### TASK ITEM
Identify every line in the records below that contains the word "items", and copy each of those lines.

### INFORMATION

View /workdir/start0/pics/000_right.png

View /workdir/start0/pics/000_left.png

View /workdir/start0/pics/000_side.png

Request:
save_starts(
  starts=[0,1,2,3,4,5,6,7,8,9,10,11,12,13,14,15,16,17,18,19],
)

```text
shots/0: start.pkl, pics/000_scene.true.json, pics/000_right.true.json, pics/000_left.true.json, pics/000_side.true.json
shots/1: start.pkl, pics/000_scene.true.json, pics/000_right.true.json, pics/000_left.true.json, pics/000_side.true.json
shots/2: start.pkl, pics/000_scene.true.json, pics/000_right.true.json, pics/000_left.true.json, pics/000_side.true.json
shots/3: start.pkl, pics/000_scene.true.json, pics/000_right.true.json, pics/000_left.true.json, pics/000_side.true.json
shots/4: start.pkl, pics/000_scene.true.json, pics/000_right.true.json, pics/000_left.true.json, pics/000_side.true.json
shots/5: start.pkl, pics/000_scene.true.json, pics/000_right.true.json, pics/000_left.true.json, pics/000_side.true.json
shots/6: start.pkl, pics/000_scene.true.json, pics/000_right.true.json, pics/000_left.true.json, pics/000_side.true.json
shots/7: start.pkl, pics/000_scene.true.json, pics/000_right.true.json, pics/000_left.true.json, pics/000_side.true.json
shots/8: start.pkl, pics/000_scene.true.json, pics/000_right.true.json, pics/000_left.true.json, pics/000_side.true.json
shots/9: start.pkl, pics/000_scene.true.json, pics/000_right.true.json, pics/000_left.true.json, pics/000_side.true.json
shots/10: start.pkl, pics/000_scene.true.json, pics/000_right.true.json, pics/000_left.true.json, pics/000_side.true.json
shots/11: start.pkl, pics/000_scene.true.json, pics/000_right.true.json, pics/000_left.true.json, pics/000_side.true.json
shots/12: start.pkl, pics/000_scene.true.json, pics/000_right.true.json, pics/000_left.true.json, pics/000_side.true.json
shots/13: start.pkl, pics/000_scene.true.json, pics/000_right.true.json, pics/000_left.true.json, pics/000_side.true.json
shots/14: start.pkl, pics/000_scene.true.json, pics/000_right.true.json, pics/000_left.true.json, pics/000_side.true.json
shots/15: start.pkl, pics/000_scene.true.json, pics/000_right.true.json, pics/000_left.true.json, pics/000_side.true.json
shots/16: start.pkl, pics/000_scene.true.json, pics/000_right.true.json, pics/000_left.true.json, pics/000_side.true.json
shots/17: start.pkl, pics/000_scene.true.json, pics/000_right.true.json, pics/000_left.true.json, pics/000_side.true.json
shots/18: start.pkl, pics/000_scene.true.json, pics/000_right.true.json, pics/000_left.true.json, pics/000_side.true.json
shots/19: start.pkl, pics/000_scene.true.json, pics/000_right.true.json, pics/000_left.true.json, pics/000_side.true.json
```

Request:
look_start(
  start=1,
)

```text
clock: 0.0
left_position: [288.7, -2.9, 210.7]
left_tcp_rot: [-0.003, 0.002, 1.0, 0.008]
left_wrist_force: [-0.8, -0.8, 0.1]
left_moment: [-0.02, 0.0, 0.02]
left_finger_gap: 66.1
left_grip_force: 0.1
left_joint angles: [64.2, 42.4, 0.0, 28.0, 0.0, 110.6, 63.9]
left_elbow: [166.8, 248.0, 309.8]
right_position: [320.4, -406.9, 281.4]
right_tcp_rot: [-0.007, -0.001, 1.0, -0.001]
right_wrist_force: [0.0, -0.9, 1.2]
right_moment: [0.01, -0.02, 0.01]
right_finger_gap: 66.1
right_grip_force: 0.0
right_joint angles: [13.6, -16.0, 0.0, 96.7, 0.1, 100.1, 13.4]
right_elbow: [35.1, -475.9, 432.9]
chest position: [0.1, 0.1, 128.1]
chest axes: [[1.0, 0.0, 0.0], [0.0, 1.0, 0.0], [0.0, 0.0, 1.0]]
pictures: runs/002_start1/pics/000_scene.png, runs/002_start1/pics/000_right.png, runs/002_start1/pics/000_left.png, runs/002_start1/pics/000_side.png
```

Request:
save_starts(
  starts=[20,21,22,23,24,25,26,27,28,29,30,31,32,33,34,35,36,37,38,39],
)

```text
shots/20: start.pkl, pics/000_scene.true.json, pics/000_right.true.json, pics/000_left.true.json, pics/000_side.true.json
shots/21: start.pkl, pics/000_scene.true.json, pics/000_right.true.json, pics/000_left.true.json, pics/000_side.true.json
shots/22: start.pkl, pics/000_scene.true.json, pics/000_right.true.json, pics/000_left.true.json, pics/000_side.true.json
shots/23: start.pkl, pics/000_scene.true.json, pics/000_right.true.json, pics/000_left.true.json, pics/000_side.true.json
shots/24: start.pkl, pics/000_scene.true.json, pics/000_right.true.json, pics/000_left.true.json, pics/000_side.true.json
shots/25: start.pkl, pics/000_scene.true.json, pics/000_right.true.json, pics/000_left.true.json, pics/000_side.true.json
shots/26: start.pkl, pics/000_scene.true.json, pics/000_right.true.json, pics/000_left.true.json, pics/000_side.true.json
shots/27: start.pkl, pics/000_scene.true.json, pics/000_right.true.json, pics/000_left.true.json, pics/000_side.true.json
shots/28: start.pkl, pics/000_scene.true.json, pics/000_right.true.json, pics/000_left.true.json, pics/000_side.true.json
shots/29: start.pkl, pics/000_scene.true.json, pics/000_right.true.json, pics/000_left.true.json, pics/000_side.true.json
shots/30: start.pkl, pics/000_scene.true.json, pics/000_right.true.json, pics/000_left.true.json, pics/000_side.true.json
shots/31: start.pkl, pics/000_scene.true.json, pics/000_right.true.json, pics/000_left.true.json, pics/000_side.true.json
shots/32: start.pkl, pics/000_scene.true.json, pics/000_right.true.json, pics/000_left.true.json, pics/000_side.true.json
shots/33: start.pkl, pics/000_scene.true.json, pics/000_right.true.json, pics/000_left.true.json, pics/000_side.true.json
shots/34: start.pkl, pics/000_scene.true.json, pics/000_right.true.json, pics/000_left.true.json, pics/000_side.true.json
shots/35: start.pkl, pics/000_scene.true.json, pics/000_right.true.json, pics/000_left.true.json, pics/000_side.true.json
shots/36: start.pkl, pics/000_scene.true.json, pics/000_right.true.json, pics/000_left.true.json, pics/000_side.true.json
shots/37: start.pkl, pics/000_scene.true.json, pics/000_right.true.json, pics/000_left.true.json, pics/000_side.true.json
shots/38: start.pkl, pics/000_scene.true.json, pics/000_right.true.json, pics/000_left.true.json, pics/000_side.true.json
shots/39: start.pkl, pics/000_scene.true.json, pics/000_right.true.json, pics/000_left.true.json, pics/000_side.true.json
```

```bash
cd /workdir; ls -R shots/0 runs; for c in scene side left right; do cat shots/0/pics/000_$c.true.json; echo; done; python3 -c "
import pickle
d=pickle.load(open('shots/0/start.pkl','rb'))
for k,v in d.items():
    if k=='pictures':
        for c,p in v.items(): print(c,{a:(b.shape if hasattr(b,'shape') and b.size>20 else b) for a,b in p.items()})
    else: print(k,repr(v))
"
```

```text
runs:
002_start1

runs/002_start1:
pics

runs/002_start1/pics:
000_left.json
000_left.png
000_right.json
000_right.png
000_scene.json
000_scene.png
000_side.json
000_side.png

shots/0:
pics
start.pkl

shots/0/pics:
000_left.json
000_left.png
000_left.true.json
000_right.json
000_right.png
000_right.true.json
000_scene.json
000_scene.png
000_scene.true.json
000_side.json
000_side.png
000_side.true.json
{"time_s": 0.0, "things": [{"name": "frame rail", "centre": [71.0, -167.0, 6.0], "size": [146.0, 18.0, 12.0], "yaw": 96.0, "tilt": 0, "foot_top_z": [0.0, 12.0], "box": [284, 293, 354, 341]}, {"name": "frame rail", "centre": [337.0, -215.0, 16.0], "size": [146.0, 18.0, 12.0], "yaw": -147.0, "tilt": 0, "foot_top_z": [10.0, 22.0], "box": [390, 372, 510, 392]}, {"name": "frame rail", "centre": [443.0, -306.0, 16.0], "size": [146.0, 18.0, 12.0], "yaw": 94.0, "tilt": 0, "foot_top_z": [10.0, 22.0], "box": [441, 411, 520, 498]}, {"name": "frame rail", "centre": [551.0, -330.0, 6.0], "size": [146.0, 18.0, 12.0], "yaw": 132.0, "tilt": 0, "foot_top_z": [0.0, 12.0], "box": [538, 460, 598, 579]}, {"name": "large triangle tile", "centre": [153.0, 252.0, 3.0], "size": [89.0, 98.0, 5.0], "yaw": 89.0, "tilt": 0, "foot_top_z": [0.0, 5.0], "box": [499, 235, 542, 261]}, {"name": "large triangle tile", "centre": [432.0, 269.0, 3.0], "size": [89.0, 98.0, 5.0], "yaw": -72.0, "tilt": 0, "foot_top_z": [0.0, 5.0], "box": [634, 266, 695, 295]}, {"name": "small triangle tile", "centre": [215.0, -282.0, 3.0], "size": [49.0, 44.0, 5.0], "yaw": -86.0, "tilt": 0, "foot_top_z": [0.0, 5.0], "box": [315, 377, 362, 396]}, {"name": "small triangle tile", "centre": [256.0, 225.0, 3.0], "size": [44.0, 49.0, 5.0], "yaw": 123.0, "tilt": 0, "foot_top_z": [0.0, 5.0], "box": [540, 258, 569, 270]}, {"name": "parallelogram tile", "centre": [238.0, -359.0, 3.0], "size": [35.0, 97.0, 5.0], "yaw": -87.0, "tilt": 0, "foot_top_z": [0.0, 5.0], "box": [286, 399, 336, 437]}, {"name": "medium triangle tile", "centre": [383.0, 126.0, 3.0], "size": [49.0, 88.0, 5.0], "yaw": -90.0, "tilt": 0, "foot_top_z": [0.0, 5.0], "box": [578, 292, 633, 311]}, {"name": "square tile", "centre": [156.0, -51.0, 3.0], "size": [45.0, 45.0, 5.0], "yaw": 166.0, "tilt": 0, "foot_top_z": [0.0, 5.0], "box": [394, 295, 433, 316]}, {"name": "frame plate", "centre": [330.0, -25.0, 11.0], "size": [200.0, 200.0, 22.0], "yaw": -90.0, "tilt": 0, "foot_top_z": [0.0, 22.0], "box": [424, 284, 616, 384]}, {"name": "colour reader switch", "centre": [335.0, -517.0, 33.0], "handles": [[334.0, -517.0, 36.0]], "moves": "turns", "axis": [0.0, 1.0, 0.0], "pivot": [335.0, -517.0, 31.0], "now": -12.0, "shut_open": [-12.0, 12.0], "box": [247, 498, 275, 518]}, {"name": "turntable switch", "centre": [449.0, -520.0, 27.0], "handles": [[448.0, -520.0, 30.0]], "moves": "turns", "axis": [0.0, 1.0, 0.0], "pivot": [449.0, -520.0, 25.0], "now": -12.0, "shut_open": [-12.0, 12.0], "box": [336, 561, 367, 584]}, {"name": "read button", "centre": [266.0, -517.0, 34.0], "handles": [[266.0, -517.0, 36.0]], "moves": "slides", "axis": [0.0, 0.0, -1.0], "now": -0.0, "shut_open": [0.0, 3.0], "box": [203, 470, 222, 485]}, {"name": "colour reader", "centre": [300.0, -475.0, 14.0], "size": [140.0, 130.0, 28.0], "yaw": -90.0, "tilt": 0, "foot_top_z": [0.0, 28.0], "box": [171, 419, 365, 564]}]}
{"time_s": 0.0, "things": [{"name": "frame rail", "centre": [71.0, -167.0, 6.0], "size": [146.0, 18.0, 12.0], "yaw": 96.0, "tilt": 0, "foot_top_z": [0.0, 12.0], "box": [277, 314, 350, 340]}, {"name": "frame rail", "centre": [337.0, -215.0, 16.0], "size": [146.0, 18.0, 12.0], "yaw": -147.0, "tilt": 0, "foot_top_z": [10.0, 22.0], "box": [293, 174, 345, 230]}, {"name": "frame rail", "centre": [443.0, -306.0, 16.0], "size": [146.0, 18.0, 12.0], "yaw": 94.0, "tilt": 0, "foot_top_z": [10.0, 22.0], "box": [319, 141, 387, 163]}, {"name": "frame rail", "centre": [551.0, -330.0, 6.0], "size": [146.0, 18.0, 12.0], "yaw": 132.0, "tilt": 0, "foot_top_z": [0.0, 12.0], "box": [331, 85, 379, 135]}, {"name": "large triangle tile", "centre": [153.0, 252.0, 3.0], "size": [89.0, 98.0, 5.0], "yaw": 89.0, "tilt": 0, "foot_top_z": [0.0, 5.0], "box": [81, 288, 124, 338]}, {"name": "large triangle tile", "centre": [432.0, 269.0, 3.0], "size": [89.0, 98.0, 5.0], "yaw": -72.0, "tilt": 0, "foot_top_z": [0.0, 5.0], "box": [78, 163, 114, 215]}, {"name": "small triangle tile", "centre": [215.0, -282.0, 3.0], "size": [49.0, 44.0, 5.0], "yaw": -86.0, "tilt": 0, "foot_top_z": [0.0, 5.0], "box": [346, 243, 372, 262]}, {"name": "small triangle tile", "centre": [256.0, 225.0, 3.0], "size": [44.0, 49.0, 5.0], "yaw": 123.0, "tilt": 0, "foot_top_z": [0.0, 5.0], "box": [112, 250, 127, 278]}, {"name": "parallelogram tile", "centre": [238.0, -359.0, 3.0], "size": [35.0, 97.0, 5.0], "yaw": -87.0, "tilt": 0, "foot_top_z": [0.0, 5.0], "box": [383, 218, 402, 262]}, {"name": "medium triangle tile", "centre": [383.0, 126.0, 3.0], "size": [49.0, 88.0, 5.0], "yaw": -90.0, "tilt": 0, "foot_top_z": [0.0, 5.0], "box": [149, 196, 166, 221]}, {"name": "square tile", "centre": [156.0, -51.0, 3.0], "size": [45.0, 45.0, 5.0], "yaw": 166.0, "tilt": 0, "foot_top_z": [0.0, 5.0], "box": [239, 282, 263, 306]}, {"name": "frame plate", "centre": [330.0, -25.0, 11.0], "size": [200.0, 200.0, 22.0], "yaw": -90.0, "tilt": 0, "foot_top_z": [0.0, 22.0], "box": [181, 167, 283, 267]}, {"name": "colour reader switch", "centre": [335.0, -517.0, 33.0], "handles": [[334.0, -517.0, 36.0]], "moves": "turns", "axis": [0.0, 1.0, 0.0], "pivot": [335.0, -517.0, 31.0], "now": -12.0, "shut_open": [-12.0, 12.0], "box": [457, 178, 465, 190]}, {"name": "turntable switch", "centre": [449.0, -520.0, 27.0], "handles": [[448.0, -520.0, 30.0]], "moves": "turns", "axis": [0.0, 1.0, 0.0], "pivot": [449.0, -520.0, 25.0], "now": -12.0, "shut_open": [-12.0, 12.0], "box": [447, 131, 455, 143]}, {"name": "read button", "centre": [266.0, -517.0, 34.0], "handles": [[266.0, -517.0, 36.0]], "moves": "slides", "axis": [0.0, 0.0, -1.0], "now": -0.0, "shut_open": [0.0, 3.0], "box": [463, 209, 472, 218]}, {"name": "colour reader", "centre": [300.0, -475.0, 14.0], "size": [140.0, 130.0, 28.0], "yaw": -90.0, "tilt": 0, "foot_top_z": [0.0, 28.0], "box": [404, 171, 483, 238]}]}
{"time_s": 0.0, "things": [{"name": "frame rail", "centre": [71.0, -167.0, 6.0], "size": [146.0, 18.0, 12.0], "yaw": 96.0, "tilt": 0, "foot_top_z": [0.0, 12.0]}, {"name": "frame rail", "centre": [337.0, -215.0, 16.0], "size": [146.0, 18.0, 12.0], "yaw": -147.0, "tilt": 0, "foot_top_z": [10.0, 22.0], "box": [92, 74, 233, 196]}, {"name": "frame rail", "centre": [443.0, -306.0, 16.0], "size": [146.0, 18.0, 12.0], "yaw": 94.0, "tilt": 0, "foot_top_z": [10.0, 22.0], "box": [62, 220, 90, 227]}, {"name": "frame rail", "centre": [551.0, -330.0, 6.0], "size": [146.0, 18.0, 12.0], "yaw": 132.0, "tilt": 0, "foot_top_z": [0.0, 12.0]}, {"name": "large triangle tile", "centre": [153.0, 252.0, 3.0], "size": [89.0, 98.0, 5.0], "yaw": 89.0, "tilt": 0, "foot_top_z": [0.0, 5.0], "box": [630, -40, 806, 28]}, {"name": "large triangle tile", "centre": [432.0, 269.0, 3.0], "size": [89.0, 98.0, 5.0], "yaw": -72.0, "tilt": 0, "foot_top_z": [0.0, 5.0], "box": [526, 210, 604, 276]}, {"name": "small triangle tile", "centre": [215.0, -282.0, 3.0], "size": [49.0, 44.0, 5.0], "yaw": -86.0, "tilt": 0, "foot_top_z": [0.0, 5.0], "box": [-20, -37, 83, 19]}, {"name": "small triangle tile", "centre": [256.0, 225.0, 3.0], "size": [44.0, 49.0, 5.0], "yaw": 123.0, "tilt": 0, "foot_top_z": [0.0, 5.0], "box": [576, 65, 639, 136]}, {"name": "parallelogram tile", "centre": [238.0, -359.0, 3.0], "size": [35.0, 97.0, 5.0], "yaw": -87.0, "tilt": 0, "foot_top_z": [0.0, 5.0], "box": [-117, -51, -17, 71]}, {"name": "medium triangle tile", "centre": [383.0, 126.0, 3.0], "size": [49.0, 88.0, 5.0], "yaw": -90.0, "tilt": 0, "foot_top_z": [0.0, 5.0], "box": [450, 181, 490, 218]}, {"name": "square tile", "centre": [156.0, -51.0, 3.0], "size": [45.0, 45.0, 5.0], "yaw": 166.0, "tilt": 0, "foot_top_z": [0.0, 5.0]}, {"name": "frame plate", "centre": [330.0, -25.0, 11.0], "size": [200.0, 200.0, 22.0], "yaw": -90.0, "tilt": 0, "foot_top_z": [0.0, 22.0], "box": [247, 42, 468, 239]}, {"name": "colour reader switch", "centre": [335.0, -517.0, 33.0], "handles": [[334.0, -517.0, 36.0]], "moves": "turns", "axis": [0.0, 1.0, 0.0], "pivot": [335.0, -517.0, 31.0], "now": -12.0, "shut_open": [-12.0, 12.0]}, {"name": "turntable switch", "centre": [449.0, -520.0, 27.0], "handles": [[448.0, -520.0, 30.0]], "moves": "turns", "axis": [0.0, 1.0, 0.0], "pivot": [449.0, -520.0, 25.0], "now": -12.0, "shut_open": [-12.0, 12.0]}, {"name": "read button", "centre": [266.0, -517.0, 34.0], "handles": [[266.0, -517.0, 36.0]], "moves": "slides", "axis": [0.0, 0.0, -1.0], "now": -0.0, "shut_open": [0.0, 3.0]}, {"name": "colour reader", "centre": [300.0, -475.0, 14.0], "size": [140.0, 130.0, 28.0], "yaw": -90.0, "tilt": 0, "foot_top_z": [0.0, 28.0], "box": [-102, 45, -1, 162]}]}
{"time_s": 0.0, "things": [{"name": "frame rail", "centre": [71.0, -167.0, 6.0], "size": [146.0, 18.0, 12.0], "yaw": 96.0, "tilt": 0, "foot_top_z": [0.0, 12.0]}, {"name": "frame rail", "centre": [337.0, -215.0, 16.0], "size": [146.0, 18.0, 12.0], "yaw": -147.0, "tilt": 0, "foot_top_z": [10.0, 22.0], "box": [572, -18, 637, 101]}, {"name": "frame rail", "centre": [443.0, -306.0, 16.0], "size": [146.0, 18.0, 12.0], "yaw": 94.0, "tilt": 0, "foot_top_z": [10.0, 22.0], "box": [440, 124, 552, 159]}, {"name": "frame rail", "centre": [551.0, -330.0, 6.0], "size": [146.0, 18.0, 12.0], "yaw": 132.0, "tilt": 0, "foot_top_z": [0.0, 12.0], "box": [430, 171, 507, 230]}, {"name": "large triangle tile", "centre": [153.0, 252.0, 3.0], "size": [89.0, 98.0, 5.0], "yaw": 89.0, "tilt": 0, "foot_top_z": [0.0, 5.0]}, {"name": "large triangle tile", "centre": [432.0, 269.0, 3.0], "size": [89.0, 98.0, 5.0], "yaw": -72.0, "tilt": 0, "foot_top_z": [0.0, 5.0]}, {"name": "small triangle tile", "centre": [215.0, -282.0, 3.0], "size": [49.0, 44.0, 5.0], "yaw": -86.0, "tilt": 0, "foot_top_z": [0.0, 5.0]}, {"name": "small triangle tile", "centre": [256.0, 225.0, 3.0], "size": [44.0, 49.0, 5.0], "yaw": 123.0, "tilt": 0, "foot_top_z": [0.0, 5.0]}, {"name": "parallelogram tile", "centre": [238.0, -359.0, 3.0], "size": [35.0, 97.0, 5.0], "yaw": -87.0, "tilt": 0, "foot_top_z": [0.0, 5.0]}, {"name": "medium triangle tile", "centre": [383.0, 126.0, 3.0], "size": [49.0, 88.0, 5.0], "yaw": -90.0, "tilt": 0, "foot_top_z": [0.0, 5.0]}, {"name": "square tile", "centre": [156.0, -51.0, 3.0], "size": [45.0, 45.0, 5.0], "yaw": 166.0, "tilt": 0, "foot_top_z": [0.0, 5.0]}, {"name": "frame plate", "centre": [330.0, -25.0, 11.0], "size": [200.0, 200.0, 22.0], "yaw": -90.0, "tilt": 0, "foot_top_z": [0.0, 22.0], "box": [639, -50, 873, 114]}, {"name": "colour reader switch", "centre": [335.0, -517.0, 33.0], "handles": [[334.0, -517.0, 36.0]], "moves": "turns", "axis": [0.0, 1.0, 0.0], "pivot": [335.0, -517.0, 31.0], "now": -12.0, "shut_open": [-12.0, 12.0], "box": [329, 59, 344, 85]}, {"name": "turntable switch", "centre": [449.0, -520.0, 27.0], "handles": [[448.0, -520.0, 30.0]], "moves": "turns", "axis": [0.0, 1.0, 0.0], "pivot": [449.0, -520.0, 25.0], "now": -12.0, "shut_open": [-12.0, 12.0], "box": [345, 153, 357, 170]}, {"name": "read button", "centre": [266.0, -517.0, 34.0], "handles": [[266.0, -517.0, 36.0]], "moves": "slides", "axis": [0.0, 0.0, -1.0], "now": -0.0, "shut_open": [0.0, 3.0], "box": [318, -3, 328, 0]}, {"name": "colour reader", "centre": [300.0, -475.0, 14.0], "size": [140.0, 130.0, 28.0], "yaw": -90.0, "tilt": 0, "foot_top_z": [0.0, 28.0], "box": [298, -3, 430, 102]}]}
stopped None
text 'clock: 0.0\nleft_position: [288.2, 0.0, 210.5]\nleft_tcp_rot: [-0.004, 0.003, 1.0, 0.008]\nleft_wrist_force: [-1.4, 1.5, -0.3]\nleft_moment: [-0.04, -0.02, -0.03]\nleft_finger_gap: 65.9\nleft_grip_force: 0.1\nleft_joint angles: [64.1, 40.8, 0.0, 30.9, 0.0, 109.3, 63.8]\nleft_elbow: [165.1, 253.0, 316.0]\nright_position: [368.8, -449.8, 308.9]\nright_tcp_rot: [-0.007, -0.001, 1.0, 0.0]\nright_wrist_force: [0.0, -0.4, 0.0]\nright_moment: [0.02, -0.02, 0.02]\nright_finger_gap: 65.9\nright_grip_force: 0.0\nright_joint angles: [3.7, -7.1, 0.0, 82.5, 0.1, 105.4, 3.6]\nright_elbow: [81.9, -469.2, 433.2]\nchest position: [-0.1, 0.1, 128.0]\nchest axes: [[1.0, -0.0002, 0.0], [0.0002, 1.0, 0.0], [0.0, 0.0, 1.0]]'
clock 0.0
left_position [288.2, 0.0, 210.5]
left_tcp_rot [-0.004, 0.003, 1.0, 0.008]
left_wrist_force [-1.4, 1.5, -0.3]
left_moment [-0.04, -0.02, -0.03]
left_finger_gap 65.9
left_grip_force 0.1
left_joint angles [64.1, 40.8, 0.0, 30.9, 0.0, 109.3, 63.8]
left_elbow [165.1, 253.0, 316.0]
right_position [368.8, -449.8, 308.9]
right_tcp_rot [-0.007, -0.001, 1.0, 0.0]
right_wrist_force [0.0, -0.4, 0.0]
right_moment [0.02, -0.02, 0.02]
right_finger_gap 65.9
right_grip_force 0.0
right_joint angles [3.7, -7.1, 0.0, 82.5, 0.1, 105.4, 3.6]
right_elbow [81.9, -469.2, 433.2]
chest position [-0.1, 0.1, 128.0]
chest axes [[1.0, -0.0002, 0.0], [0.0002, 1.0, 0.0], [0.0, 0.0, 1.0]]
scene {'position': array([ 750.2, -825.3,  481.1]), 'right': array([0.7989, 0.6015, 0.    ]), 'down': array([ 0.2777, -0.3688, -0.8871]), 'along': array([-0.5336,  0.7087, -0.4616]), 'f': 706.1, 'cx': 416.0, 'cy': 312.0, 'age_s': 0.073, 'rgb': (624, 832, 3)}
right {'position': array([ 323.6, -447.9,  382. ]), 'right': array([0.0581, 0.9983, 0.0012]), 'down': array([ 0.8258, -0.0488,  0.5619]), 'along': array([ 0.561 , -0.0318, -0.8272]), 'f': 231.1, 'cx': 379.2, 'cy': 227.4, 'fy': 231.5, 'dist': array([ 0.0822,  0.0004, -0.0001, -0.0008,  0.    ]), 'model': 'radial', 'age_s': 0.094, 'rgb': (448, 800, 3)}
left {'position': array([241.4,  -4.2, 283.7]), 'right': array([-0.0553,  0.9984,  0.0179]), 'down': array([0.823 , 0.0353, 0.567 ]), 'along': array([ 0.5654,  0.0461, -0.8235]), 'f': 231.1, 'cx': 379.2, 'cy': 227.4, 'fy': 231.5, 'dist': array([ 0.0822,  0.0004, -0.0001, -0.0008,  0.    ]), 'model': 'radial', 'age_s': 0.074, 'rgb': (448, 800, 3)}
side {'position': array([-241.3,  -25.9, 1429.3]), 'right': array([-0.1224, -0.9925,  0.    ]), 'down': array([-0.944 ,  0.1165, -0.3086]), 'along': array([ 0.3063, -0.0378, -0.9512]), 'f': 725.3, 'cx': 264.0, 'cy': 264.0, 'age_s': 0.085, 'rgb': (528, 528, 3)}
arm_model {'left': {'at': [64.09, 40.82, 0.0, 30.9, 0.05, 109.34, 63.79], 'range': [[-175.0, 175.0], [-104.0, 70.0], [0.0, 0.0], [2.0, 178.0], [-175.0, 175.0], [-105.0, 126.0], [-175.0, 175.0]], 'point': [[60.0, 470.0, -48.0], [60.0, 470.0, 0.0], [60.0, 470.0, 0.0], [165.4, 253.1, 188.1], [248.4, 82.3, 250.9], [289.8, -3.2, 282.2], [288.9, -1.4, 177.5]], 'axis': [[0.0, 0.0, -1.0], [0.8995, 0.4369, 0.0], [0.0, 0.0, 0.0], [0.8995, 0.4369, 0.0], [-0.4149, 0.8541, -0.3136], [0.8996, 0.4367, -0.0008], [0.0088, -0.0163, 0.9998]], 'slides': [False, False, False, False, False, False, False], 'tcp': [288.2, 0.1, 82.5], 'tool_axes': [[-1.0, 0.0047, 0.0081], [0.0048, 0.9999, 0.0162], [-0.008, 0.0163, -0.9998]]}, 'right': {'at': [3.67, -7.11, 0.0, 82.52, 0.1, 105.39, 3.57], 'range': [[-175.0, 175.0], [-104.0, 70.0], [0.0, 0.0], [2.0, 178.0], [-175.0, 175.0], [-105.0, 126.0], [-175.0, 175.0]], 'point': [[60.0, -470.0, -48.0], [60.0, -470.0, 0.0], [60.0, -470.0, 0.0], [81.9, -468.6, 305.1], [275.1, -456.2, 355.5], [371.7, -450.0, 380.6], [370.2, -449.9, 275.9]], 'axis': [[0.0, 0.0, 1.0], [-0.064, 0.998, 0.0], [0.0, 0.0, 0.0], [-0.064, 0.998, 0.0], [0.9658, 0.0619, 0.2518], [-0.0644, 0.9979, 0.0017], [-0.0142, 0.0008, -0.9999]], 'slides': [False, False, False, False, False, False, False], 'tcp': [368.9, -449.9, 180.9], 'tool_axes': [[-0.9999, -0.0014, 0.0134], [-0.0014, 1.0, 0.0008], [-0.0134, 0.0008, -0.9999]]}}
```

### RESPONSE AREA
for k,v in d.items():
        for c,p in v.items(): print(c,{a:(b.shape if hasattr(b,'shape') and b.size>20 else b) for a,b in p.items()})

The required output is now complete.